Dari Indra Karya ke Agrinas Palma
Kisah bermula pada November 2024, ketika Pak Wisnoe bersama Jenderal TNI (Purn.) Agus Sutomo mendapat mandat dari Menteri BUMN untuk menginisiasi perusahaan baru dalam kerangka program swasembada pangan, energi, dan air. Tiga BUMN diproyeksikan menjalankan misi besar ini: PT Indra Karya untuk energi berbasis sawit, PT Yodya Karya untuk pangan, dan PT Virama untuk air.
Pelantikan direksi dan komisaris pun digelar di Kementerian BUMN. Dari sana, lahirlah tim kecil yang dikenal dengan sebutan kelompok kerja atau Pokja. Tim ini, berisi gabungan purnawirawan dan profesional, merumuskan struktur organisasi, visi, misi, etos kerja, mars perusahaan, hingga logo yang kini menjadi identitas Agrinas Palma Nusantara.
Proses Kreatif Logo
Pada awalnya, logo masih sederhana: sekadar tulisan “AP”. Namun, seiring perjalanan, muncul masukan bahwa identitas visual untuk perusahaan sebesar Agrinas Palma Nusantara harus lebih kuat. Gagasan bergulir, dari simbol benih sawit hingga bola dunia, sebelum akhirnya mengerucut pada lambang yang kini kita kenal.

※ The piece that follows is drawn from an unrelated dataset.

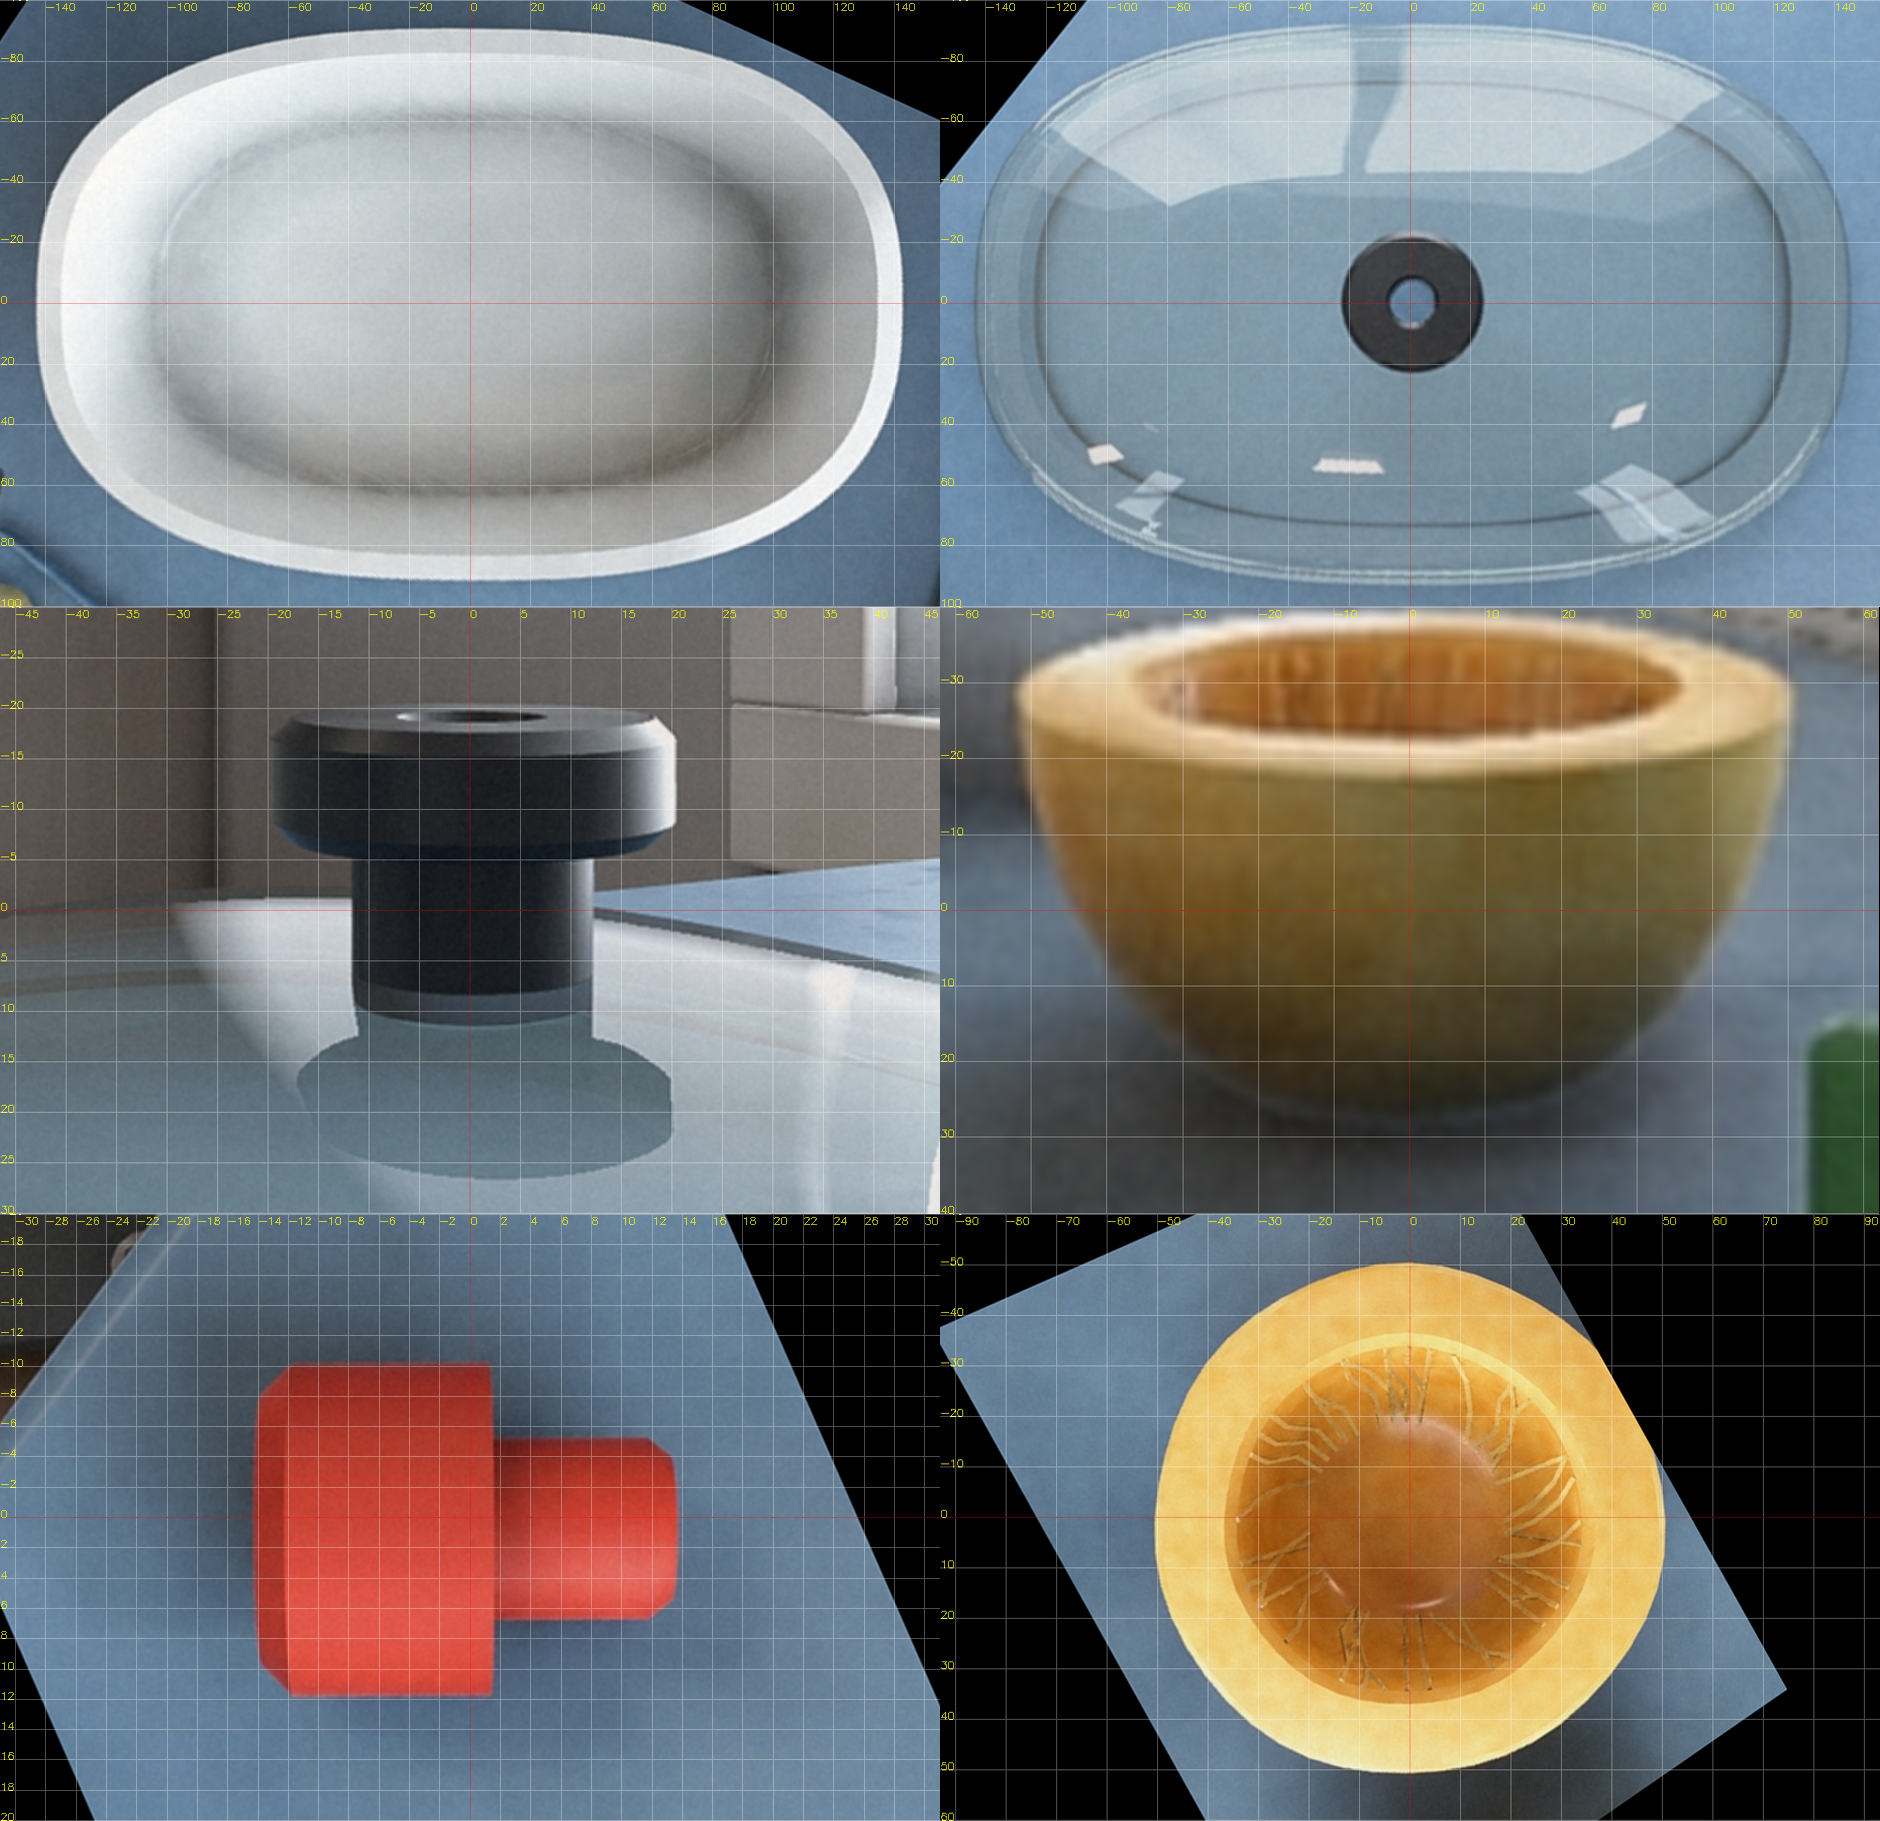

“Logo ini akhirnya mengambil inspirasi dari simbol biodiesel,” jelas Pak Wisnoe. Bentuk utama logo menyerupai tetesan energi, dikuatkan dengan kombinasi tiga warna: hijau, kuning, dan biru. Hijau melambangkan sawit dan keberlanjutan, kuning menggambarkan energi, sementara biru merepresentasikan air dan energi baru terbarukan. Energi baru dan terbarukan dilambangkan dengan tiga warna. Yakni hijau, kuning dan biru.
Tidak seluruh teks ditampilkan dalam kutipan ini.